A couple factors appear to be involved in the construction growth. The relatively mild winter has allowed work to get started earlier than usual, including several big apartment projects. Construction growth also tends to outpace many other industries coming out of a recession, said Anneliese Vance-Sherman, a regional labor economist for the state.
At this point in the economic recovery, construction lending increases and projects that were postponed during the economic downturn are now moving forward, she said.
In Bellingham, this seems to be the case for apartment construction. From December through March, $27.6 million in multi-family residential projects were issued permits, way up from the $4.2 million permitted during the same period a year earlier, according to data from the city of Bellingham.
One challenge going forward is finding qualified construction workers. Vance-Sherman noted that in Whatcom County and across the state, one in three construction jobs disappeared between 2008 and 2010. During this slow recovery period, many of those workers who lost jobs either moved out of the area or chose a different career. If finding construction workers remains tough, that could translate into wage growth in the industry.

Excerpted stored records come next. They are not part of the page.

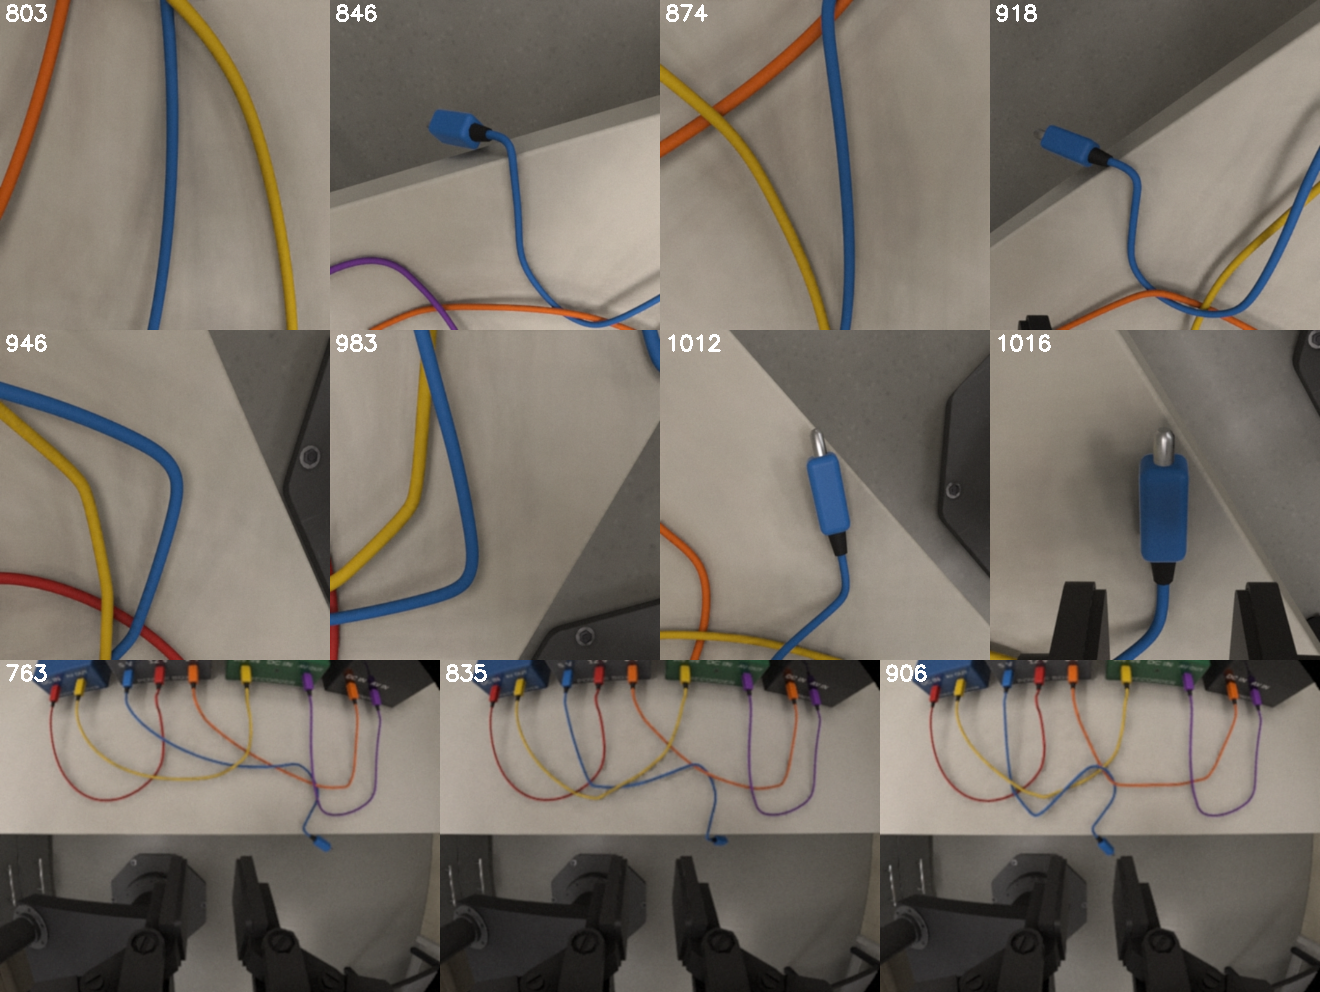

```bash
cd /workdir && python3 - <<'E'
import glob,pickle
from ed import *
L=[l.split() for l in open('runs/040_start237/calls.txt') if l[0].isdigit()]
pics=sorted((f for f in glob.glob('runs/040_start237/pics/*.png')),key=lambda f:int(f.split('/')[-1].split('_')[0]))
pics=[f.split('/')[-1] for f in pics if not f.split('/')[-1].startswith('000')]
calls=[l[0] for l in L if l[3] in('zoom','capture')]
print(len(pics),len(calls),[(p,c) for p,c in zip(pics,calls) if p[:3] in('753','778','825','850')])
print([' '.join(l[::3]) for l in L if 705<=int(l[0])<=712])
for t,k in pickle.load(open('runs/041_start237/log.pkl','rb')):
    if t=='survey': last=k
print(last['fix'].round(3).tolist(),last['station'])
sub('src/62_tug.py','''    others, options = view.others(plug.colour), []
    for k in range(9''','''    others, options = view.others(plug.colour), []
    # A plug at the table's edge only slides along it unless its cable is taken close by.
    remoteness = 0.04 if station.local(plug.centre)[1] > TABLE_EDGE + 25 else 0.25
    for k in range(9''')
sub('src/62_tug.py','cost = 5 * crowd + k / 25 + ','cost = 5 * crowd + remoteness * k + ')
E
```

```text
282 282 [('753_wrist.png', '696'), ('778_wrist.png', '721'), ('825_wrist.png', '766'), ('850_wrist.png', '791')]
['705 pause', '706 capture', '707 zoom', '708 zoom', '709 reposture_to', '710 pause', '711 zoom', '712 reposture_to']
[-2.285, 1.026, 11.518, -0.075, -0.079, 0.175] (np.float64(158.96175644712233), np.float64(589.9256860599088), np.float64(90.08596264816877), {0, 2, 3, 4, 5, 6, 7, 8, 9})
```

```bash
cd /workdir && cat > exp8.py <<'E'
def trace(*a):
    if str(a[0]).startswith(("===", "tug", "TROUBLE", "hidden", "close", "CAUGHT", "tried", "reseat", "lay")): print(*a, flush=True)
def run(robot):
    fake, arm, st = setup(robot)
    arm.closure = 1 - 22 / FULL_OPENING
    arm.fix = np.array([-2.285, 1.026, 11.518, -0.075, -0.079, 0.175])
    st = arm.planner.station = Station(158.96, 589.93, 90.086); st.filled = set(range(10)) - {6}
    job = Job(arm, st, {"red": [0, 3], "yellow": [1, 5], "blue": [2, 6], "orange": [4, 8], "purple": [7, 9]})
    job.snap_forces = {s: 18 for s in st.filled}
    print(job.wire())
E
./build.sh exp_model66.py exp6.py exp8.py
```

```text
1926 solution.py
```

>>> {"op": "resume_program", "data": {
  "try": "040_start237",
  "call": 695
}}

Last month 6,190 local residents were actively seeking work, the lowest level since June 2014. The only industry that lost jobs locally last month was leisure and hospitality. Since that industry continues to grow in other parts of the state, Vance-Sherman pointed to the weakening Canadian dollar and the decline in cross-border traffic as big factors.
In the public sector, state government added 700 jobs in Whatcom County compared to a year ago. Vance-Sherman said in Whatcom County that category is dominated by public education, which is where she suspects much of the growth has taken place.
King County continued to have the lowest unemployment rate in the state, coming in at 4.1 percent. Snohomish was at 4.5 percent last month, while Skagit was at 7 percent. The highest unemployment rate in the state was in Ferry County, at 11.4 percent. The state rate was 5.9 percent.